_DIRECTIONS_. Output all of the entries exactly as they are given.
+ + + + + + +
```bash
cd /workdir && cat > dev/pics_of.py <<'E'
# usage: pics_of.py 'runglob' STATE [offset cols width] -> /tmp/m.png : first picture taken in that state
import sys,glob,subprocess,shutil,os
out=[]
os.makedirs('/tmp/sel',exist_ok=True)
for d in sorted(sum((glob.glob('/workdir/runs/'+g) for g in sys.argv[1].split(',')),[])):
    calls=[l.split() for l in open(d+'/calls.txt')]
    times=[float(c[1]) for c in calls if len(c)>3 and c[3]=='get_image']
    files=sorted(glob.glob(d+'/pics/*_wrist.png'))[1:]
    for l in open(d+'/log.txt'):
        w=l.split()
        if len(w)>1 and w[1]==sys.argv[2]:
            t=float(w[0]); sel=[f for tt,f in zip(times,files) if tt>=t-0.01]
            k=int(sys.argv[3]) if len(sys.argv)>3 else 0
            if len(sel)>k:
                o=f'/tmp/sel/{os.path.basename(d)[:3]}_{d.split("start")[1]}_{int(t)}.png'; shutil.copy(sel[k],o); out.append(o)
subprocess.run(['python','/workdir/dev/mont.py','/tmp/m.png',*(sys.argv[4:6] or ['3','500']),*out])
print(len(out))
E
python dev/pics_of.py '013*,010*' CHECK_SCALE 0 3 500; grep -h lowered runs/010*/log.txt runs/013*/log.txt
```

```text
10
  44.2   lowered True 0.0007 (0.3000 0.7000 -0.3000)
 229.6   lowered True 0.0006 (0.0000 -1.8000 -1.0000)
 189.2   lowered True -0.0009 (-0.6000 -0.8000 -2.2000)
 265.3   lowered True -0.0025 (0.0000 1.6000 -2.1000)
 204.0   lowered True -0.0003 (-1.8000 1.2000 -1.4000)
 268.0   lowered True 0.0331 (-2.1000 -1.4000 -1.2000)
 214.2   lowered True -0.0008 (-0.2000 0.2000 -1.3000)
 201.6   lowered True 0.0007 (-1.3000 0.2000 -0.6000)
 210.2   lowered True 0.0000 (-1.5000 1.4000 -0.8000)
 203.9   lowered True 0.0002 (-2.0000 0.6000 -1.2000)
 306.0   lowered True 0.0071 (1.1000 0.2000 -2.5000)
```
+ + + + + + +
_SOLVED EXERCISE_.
```bash
cd /workdir && cat > dev/pics_of.py <<'E'
# usage: pics_of.py 'runglob' STATE [offset cols width] -> /tmp/m.png : first picture taken in that state
import sys,glob,subprocess,shutil,os
out=[]
os.makedirs('/tmp/sel',exist_ok=True)
for d in sorted(sum((glob.glob('/workdir/runs/'+g) for g in sys.argv[1].split(',')),[])):
    calls=[l.split() for l in open(d+'/calls.txt')]
    times=[float(c[1]) for c in calls if len(c)>3 and c[3]=='get_image']
    files=sorted(glob.glob(d+'/pics/*_wrist.png'))[1:]
    for l in open(d+'/log.txt'):
        w=l.split()
        if len(w)>1 and w[1]==sys.argv[2]:
            t=float(w[0]); sel=[f for tt,f in zip(times,files) if tt>=t-0.01]
            k=int(sys.argv[3]) if len(sys.argv)>3 else 0
            if len(sel)>k:
                o=f'/tmp/sel/{os.path.basename(d)[:3]}_{d.split("start")[1]}_{int(t)}.png'; shutil.copy(sel[k],o); out.append(o)
subprocess.run(['python','/workdir/dev/mont.py','/tmp/m.png',*(sys.argv[4:6] or ['3','500']),*out])
print(len(out))
E
python dev/pics_of.py '013*,010*' CHECK_SCALE 0 3 500; grep -h lowered runs/010*/log.txt runs/013*/log.txt
```

```text
10
  44.2   lowered True 0.0007 (0.3000 0.7000 -0.3000)
 229.6   lowered True 0.0006 (0.0000 -1.8000 -1.0000)
 189.2   lowered True -0.0009 (-0.6000 -0.8000 -2.2000)
 265.3   lowered True -0.0025 (0.0000 1.6000 -2.1000)
 204.0   lowered True -0.0003 (-1.8000 1.2000 -1.4000)
 268.0   lowered True 0.0331 (-2.1000 -1.4000 -1.2000)
 214.2   lowered True -0.0008 (-0.2000 0.2000 -1.3000)
 201.6   lowered True 0.0007 (-1.3000 0.2000 -0.6000)
 210.2   lowered True 0.0000 (-1.5000 1.4000 -0.8000)
 203.9   lowered True 0.0002 (-2.0000 0.6000 -1.2000)
 306.0   lowered True 0.0071 (1.1000 0.2000 -2.5000)
```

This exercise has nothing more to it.